Environmental-writer Tredinnick featured April 5-6

Mark Tredinnick
Mark Tredinnick

Environmental writing is the topic of two presentations by Australian writer Mark Tredinnick April 5 and 6 at UNL.

UNL's Department of English will sponsor the first lecture at 3:30 p.m. April 5 in Bailey Library, 228 Andrews Hall, 14th and T streets. This talk, "The Craft of Environmental Writing," will be of particular interest to creative writing students.

The Plains Humanities Alliance will sponsor the second lecture at 3 p.m. April 6 in the Great Plains Art Museum, 1155 Q St., Hewit Place. This lecture, "From the Blue Plateau to the Great Plains: Sensing Place in Environmental Writing," will focus on issues involving the relationship between local 'sense of place' literature and issues of global environmental awareness.

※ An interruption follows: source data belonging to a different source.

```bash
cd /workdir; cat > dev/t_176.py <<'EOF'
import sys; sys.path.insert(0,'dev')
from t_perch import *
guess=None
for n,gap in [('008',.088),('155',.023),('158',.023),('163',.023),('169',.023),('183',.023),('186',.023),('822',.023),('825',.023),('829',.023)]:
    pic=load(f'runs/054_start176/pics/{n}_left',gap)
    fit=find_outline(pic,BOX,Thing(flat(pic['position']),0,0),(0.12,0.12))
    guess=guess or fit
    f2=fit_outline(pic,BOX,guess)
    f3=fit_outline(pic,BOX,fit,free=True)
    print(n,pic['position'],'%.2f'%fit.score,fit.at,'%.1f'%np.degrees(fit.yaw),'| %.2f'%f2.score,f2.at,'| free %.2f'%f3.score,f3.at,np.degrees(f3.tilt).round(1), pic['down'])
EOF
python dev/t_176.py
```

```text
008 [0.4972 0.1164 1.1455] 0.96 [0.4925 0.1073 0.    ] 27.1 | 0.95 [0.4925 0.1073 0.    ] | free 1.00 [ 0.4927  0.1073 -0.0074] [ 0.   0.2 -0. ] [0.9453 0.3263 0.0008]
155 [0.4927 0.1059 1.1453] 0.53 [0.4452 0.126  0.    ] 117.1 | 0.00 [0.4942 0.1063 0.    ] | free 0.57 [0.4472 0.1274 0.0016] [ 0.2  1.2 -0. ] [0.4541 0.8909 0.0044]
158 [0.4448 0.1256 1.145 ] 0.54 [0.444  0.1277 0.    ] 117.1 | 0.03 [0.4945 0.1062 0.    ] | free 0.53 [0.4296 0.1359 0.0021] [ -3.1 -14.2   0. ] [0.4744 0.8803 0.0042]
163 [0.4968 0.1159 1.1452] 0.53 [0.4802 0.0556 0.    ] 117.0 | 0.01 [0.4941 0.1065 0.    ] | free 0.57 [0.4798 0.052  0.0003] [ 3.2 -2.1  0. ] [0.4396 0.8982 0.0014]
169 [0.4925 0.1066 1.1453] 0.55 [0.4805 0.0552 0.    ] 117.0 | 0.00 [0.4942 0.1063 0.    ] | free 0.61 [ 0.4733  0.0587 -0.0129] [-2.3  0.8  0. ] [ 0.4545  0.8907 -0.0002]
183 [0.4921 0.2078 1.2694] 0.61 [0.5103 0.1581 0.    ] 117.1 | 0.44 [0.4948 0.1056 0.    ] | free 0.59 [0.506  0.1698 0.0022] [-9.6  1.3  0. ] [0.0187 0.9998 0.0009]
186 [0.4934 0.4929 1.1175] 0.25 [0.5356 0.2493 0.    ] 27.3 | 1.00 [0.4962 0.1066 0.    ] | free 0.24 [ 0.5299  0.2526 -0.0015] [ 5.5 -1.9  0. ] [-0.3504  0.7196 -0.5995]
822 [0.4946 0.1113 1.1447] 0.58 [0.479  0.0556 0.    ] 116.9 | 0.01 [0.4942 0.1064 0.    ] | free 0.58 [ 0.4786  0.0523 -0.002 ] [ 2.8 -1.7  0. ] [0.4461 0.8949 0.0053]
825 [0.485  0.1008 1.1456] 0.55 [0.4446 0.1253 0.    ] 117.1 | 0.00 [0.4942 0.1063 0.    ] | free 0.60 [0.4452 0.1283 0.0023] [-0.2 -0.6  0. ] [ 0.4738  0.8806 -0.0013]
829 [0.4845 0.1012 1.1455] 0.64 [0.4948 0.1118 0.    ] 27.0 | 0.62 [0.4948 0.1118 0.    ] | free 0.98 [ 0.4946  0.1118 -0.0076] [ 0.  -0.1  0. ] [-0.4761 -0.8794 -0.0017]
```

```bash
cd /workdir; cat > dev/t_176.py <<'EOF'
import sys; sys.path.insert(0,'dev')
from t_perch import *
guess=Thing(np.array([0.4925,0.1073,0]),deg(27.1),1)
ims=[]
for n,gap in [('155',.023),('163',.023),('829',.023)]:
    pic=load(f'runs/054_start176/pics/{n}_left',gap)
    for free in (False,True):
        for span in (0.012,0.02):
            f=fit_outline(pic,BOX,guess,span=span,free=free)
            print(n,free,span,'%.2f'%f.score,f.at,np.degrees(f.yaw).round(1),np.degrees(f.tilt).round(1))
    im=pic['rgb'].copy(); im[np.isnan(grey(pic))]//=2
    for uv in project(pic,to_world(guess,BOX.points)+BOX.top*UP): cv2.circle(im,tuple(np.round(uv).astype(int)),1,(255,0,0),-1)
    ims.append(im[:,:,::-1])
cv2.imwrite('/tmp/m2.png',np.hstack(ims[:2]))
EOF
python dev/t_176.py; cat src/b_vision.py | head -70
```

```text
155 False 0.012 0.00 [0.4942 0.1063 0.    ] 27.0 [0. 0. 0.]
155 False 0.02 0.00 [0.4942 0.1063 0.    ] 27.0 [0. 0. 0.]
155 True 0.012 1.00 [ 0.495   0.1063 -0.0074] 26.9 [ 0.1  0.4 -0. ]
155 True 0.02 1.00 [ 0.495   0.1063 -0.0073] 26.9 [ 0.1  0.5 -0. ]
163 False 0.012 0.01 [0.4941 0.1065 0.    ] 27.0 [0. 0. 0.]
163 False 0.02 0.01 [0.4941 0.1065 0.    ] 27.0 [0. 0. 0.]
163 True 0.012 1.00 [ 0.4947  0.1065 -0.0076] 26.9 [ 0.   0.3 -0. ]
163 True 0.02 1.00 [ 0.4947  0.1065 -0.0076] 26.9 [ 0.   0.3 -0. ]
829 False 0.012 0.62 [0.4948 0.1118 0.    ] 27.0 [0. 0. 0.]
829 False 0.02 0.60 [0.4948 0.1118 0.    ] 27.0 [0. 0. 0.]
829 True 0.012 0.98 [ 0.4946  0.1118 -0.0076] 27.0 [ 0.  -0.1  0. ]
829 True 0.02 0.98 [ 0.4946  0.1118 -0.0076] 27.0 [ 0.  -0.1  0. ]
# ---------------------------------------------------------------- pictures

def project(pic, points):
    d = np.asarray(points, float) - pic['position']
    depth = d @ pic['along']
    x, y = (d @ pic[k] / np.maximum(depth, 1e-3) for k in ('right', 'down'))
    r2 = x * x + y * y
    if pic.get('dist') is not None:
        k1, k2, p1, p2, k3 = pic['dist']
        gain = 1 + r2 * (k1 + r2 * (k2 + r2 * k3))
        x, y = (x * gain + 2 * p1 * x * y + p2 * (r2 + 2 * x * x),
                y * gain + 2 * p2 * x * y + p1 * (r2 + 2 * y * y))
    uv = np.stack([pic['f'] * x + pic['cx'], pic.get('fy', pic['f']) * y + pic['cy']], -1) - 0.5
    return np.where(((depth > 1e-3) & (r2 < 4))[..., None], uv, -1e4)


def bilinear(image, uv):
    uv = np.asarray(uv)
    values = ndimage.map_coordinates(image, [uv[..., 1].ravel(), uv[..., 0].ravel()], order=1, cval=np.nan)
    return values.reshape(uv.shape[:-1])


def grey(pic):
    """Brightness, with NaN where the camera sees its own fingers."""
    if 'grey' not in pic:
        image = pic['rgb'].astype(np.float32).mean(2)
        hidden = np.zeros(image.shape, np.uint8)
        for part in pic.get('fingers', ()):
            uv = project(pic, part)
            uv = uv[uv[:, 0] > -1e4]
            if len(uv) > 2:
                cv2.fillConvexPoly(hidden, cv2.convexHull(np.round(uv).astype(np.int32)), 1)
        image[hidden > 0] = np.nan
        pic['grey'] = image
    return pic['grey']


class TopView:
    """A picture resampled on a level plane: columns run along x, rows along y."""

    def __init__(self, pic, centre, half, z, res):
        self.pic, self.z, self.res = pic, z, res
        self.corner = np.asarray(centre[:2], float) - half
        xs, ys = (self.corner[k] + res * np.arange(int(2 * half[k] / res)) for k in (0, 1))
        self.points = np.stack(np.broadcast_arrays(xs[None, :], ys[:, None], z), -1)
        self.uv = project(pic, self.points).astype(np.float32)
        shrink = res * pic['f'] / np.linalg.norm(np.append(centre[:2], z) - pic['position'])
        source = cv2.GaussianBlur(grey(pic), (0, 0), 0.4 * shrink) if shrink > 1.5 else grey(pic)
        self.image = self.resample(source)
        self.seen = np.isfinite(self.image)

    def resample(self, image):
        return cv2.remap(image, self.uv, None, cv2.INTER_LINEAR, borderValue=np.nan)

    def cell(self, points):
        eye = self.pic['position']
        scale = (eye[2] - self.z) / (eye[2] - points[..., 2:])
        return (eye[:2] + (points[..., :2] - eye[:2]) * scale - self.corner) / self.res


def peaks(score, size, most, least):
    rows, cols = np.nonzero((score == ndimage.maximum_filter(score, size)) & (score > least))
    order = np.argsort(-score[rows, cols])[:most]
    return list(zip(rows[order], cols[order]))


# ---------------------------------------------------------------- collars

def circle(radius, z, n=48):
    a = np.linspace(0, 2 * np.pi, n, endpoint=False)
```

Both presentations are free and open to the public. Tredinnick, who is on a reading tour of the United States and Canada this spring, will also give talks and readings in several UNL classes.

Tredinnick's books include "The Blue Plateau: A Landscape Memoir" (2009), which won the Queensland Premier's Literary Award, and was shortlisted for both the Prime Minister's Literary Award and the Australian Capital Territory Book of the Year prize. Most recently he has published his first collection of poetry: "Fire Diary" (2010).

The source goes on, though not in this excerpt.